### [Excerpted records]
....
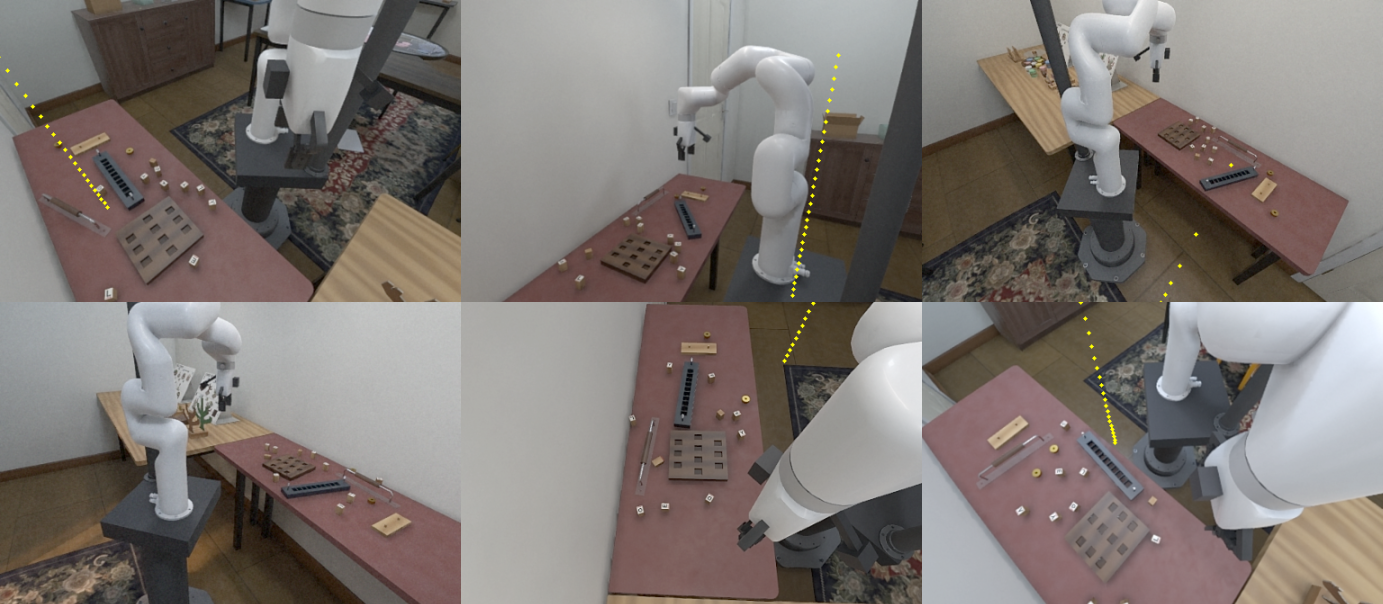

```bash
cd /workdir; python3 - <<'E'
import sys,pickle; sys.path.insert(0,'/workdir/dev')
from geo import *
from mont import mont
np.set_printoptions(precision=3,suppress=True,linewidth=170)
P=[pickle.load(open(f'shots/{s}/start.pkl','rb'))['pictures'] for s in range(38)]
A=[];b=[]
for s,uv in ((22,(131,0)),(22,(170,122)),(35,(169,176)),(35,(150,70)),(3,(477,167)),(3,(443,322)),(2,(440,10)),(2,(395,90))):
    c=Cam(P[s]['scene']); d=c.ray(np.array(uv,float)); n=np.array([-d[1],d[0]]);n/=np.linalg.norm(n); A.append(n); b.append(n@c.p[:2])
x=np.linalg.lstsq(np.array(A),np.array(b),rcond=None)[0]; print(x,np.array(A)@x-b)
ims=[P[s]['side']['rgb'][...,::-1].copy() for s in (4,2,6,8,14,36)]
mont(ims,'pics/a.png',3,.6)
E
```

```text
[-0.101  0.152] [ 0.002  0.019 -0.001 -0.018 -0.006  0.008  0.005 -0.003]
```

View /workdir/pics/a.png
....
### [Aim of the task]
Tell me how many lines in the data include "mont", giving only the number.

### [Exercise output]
2